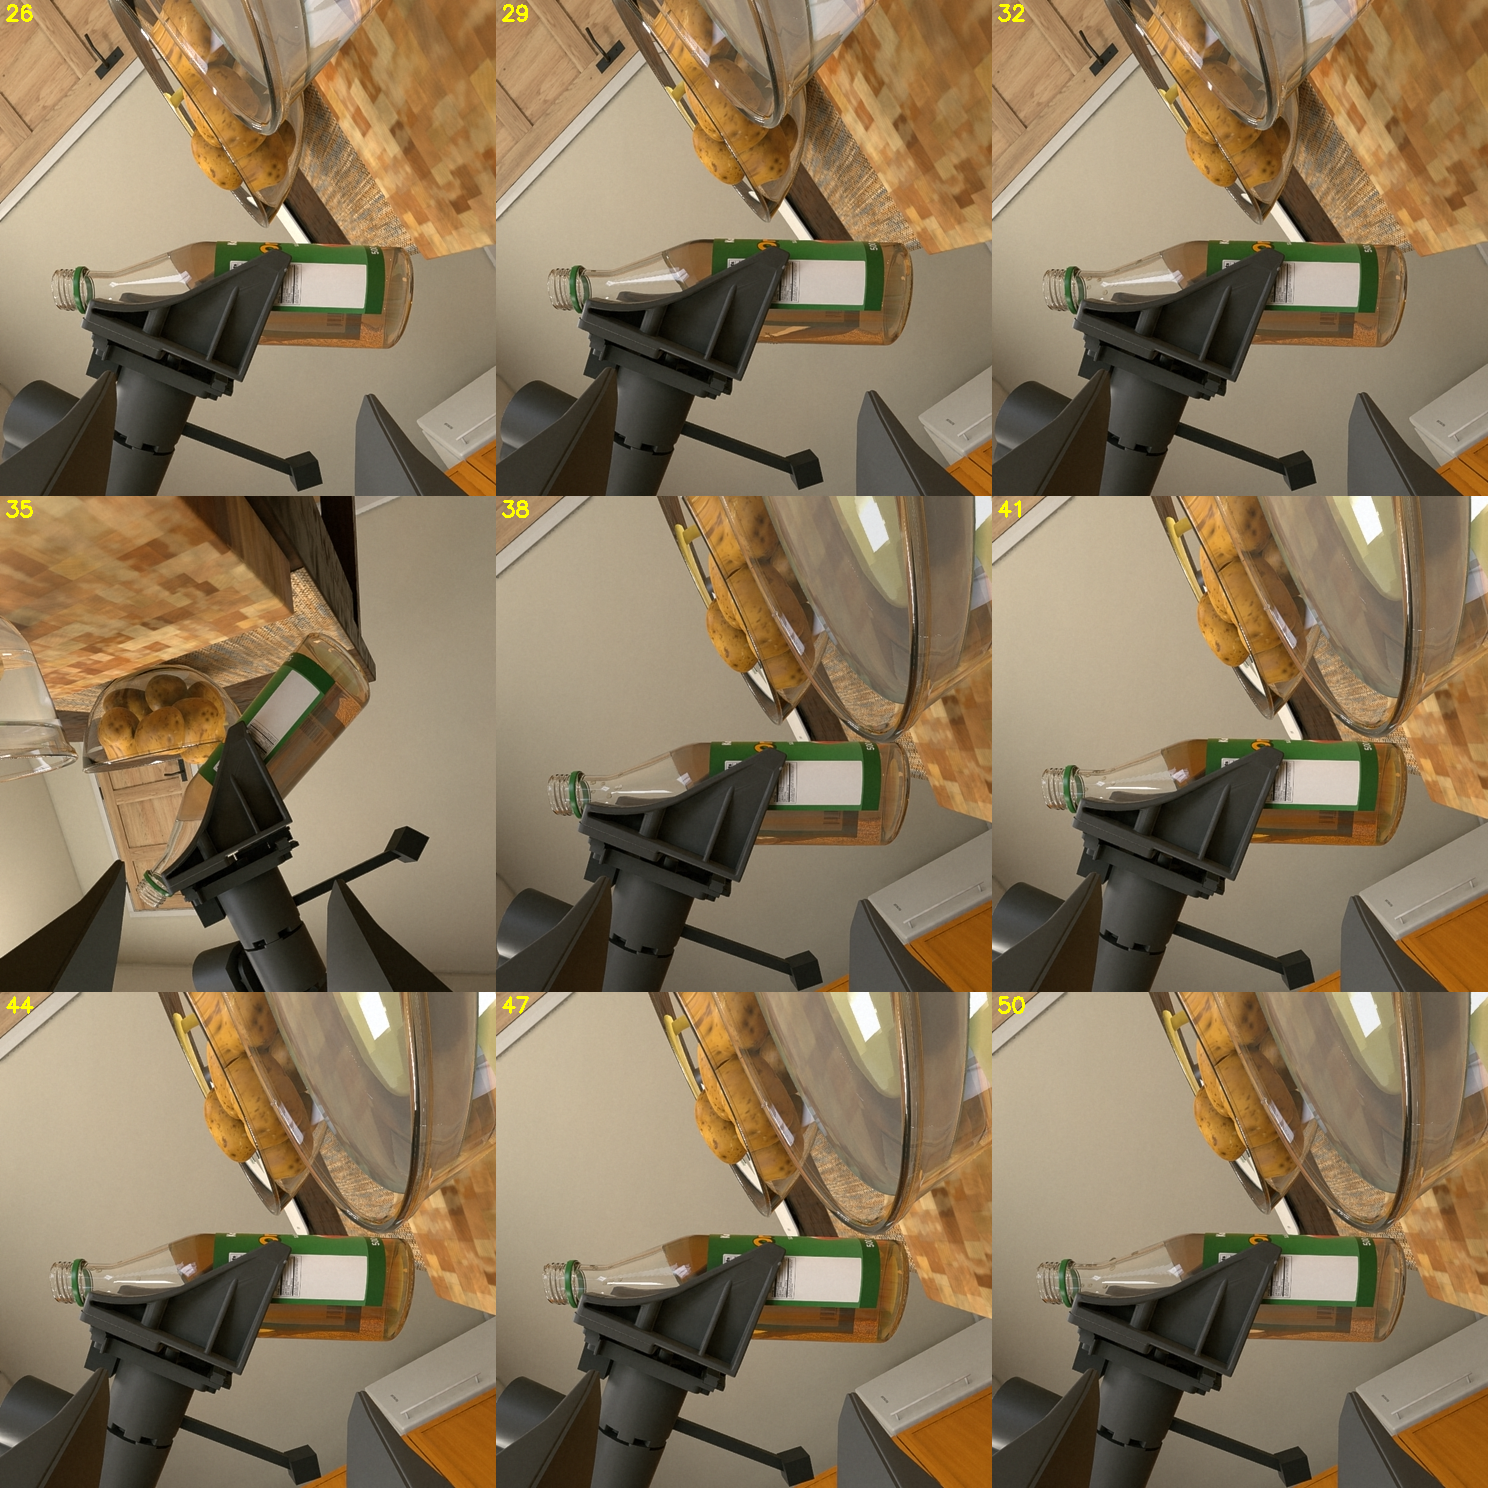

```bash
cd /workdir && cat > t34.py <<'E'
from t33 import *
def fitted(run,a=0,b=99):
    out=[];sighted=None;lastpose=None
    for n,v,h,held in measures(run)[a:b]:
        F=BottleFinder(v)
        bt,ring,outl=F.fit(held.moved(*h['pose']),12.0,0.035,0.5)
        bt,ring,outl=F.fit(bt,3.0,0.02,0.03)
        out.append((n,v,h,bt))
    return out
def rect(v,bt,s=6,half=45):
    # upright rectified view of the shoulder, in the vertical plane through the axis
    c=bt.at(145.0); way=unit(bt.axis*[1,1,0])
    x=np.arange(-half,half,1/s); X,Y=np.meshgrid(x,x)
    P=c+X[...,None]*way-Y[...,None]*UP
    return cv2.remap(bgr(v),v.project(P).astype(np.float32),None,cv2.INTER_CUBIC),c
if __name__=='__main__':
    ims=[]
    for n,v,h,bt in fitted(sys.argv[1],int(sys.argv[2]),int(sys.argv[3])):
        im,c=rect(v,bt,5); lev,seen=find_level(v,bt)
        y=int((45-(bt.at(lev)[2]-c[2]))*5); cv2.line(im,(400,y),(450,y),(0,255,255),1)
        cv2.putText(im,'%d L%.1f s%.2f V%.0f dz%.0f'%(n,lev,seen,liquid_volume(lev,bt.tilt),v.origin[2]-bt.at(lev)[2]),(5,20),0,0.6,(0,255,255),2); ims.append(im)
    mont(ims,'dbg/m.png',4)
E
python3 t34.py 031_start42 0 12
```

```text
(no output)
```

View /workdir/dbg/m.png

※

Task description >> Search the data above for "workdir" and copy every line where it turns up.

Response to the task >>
cd /workdir && cat > t34.py <<'E'
View /workdir/dbg/m.png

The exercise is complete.